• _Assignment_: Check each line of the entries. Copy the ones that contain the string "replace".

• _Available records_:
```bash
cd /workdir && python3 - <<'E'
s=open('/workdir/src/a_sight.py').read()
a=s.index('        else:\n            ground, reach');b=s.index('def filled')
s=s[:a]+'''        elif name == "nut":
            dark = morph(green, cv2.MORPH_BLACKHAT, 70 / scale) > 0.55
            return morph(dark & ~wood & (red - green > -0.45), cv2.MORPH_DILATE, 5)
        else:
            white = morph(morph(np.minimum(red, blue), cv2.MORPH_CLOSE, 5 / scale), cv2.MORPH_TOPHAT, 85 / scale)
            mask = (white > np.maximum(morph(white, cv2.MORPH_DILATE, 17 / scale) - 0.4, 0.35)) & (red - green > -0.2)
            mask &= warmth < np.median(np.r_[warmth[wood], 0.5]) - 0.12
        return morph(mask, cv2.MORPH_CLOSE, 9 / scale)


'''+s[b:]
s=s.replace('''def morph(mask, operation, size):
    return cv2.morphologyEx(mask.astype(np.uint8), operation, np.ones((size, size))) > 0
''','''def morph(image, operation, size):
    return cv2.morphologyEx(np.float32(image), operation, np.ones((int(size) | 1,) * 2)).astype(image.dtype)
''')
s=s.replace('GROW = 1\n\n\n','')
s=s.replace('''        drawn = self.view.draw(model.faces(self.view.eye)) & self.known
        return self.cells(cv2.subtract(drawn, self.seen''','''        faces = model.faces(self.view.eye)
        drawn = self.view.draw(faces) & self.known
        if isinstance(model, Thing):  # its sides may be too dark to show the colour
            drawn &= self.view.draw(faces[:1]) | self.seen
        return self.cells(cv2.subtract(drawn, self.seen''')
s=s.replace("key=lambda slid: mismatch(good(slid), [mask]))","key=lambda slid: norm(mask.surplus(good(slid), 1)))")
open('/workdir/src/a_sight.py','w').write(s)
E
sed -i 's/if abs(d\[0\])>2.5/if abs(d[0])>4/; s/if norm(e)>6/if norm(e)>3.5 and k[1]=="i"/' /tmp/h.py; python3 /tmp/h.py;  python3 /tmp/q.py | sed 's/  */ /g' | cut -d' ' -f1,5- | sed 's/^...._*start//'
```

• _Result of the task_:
s=s.replace('''def morph(mask, operation, size):
s=s.replace('GROW = 1\n\n\n','')
s=s.replace('''        drawn = self.view.draw(model.faces(self.view.eye)) & self.known
s=s.replace("key=lambda slid: mismatch(good(slid), [mask]))","key=lambda slid: norm(mask.surplus(good(slid), 1)))")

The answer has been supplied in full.